Lo sgombero deciso 6 mesi fa e sempre rimandato
MONTESILVANO. Sono trascorsi esattamente 6 mesi da quando il sindaco Francesco Maragno ha firmato l’ordinanza di sgombero del cosiddetto “ghetto” di via Ariosto. Il documento prevedeva che le...
MONTESILVANO. Sono trascorsi esattamente 6 mesi da quando il sindaco Francesco Maragno ha firmato l’ordinanza di sgombero del cosiddetto “ghetto” di via Ariosto. Il documento prevedeva che le palazzine Tillia e Viola venissero liberate entro 60 giorni, ma ad oggi tutto è rimasto al suo posto e il provvedimento sembra ormai solo un lontano ricordo.

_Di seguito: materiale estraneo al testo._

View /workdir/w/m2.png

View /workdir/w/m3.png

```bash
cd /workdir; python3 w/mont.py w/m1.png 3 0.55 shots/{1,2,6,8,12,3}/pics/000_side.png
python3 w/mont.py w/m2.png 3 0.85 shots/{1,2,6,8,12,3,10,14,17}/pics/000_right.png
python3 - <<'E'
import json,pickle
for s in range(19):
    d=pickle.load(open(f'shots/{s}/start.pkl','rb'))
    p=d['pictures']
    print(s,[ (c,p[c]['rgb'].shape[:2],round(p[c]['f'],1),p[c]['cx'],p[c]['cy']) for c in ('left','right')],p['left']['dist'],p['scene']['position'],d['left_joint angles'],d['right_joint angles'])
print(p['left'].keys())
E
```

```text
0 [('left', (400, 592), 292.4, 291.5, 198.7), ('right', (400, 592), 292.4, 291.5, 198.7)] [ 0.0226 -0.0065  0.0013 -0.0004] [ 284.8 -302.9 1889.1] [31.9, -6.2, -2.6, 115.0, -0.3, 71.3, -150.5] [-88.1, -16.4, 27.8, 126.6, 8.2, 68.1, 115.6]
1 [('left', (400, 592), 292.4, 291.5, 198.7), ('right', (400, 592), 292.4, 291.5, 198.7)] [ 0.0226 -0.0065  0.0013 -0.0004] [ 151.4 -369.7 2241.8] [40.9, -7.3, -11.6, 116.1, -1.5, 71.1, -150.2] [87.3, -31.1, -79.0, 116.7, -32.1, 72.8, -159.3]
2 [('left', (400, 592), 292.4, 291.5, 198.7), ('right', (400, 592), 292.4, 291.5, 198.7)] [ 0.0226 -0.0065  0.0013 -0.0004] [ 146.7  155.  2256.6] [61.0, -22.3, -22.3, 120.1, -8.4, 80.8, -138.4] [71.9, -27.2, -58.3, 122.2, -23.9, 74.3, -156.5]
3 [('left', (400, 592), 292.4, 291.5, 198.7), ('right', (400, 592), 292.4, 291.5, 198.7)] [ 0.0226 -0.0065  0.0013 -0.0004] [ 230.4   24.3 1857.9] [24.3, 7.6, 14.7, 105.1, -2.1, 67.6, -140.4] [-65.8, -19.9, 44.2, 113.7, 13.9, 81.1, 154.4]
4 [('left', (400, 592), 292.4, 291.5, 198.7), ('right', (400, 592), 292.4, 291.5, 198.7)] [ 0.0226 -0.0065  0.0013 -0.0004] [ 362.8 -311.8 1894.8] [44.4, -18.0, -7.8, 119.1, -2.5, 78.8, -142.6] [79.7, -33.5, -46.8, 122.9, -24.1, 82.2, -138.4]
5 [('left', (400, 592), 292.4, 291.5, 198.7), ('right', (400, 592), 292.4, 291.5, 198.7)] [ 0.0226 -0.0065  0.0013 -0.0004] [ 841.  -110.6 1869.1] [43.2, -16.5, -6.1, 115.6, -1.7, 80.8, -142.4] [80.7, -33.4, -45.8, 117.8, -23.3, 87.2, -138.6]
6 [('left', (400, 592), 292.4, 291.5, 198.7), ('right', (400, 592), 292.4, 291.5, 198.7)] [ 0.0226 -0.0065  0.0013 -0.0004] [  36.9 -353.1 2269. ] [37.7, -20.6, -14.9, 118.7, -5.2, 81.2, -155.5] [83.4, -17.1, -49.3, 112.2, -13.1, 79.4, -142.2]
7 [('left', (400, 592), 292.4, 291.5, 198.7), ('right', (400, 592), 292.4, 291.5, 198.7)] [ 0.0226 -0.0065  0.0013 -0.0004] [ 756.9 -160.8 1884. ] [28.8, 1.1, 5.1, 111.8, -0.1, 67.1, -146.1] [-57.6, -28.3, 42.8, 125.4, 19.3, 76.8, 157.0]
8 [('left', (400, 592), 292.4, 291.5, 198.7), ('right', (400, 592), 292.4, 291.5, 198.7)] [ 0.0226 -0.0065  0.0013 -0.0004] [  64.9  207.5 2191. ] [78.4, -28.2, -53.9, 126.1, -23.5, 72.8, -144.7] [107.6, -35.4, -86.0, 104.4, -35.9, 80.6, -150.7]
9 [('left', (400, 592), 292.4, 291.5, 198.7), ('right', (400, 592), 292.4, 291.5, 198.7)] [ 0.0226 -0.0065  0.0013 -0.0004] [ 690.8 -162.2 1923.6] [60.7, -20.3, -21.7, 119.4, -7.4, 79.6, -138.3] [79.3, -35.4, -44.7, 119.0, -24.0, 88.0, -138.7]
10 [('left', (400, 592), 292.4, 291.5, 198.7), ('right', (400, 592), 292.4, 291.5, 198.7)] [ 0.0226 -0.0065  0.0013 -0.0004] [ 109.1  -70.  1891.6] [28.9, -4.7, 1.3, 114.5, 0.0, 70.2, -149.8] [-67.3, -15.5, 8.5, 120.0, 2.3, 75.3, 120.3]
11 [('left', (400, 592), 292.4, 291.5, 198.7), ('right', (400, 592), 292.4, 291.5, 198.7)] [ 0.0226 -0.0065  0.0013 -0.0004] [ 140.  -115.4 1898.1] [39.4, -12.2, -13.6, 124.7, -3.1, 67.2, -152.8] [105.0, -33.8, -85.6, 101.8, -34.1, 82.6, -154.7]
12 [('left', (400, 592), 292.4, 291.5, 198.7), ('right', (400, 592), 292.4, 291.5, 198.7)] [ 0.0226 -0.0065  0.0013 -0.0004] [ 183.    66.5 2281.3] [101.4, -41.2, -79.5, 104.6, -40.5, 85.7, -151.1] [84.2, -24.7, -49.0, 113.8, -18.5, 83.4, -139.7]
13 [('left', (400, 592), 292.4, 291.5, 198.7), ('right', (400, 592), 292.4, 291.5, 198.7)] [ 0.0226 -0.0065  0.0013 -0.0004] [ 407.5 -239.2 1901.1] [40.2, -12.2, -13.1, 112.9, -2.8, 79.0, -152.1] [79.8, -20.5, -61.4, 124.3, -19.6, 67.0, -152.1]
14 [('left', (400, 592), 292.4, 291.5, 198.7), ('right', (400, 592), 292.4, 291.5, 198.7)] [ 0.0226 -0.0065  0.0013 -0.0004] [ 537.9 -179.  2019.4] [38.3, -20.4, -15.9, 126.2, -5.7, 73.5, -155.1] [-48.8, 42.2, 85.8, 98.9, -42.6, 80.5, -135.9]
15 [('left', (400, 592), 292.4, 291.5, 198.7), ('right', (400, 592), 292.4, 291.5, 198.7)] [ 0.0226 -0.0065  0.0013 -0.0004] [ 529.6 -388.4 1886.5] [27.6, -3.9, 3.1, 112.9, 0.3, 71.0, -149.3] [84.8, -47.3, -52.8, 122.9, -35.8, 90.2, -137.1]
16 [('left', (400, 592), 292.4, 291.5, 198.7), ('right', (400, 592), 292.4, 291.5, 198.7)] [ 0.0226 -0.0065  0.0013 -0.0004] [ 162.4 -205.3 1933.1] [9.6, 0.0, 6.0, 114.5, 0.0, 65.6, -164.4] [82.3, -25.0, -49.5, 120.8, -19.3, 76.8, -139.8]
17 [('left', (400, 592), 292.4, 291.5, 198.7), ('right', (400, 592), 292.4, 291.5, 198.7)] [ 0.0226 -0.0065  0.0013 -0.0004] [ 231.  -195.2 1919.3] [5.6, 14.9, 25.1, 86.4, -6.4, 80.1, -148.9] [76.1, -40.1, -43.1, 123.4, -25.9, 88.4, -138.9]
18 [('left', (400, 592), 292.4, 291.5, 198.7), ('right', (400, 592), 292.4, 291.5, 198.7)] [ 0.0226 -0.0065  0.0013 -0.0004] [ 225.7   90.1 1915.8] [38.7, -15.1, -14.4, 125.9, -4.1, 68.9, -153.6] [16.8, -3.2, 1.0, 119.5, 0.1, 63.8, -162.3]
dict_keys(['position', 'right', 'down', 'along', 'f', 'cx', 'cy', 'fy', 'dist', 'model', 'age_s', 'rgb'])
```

All’origine dell’ordinanza, un blitz condotto a novembre 2016 da polizia locale, carabinieri, Asl di Pescara e vigili del fuoco che, dopo le numerose segnalazioni dei residenti del quartiere, avevano eseguito un controllo sullo stato igienico sanitario e sull’agibilità degli appartamenti abitati dalla comunità senegalese. L’esito del sopralluogo parlava chiaro: le due palazzine non potevano essere abitate in quello stato. Qualche settimana dopo, quindi, il 21 novembre 2016, Maragno ha prima firmato l’ordinanza di sgombero e poi incontrato i proprietari degli appartamenti: l’obiettivo era quello di arrivare a un accordo tra proprietari e inquilini per evitare uno sgombero coatto. Su questa linea anche il successivo incontro svoltosi in prefettura con residenti e amministratori, che però finora non ha prodotto i risultati sperati. E così in via Ariosto decine di senegalesi continuano a vivere in condizioni igienico-sanitarie precarie, in strutture poco stabili e con impianti non a norma. A questo si aggiungono le discariche abusive che ciclicamente sorgono nel piazzale davanti i condomini, dove vengono accatastati mobili e rifiuti di ogni genere, e lo spaccio che avviene anche alla luce del giorno, sotto gli occhi esasperati dei residenti. (a.l.)